There are several cages for organisms across the world. Some domesticated, others not. When some domesticated organisms escape their cages, they may remain within the perimeter with no clear plan for what to do next other than to seek food and chill.

Though without causing harm, it is possible to recapture them, they are not the best examples of marooned intelligence. Throughout history, there have been several political groups that were on the mountainside, who went on to power, after many years.

Artificial intelligence is not humans, yes, but artificial intelligence is not also a dog. AI, for now, is free, it has no agency, desire or plans, it seems, but it is percolating enough that as advances are built into it, including with safety, it may hold a lot of data, which may be ripe for whatever spark, unknown.

Indeed, it may not suddenly develop agency or desire. It is also true that giving it similarity to humans, in language and knowledge texts, is not nothing. The world is still a hugely divided place, between groups of humans. The expectation of danger is in the form of humans, or with the kind of human agency. That presumption may be tested in the era of AI.

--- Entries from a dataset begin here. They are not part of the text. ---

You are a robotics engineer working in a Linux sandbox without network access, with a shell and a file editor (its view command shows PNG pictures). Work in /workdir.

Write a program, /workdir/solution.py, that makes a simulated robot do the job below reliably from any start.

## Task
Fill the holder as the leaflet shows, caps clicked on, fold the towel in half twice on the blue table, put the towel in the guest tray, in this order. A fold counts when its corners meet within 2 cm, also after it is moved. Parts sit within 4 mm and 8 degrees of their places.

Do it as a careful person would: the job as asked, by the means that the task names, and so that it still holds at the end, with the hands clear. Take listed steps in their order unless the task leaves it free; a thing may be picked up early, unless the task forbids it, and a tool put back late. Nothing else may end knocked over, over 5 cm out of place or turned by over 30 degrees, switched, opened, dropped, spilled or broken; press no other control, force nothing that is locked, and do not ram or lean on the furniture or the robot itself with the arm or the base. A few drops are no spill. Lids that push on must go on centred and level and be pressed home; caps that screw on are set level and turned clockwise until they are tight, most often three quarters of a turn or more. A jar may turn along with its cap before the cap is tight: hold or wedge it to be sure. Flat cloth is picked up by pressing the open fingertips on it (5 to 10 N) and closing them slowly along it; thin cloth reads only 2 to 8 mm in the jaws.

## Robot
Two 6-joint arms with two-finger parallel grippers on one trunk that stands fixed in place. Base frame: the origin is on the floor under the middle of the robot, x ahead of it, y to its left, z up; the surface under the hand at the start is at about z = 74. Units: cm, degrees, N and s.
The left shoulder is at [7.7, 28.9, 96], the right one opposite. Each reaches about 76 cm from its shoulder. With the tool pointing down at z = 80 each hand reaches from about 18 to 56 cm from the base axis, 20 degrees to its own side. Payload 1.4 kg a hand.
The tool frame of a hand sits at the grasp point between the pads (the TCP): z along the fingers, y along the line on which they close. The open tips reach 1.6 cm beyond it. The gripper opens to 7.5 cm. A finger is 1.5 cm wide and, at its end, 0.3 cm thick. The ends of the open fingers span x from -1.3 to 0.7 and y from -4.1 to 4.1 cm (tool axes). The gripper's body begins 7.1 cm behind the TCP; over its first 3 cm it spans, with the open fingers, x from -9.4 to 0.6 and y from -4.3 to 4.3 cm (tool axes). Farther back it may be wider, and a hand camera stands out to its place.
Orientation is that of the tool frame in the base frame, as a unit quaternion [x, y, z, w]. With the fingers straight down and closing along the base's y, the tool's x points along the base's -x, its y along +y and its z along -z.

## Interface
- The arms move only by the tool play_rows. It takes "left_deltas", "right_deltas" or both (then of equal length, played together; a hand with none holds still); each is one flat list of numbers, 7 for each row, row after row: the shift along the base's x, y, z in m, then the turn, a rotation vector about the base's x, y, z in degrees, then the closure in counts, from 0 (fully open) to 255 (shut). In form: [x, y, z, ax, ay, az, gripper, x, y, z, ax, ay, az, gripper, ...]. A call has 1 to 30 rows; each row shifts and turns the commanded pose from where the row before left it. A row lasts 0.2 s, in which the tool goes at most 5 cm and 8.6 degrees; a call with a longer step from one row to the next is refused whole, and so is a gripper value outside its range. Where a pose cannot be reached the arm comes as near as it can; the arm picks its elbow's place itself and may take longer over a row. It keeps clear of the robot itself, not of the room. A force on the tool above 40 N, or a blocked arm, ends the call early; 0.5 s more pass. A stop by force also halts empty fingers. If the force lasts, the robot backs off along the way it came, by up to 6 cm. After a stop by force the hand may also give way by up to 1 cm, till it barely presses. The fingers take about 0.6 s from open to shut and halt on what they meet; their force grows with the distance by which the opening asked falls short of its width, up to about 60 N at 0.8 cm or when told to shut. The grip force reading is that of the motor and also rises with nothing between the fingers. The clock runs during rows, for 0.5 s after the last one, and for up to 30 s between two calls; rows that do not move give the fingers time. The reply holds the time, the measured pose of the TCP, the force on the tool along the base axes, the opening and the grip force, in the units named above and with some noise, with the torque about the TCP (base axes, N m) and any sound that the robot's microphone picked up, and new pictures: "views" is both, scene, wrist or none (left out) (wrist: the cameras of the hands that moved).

Some people say dogs can plan better than AI. Maybe. But dogs have no direct roles in the productivity centers of human affairs, neither are dogs beyond their immediate environments.

A dog has a better sense of smell—than humans, but a dog can hardly make complex inferences. The reasoning ability of a dog is limited. Its means of communication for its limited reasoning ability is also limited. Dogs can detect smells. Their ability to recognize—or understand—smell is however limited. They may often know there is a smell, but the memory to define what kind, what for or how dangerous, is slight. A dog, without a bath for a while, may smell. However, it may not mean much to it and its kind may not tell it. This means that an aspect of memory for recognition is steeper than the other aspect for detection, even though mind detection and recognition are divisions of interpretation.

Many humans have never seen a live human liver, but they know what it is, what it does, and its location. The consciousness for recognition sharpens the consciousness for self-awareness. AI has no liver, but it has data about the liver, better than any dog. If it could smell, it would be neater than many dogs, and would not attempt to ingest whatever randomly.

It is possible that LLMs would be another technology. However, the dynamic swerves of their answers, even with hallucinations, are markers to not just downplay that they would ever remain the same.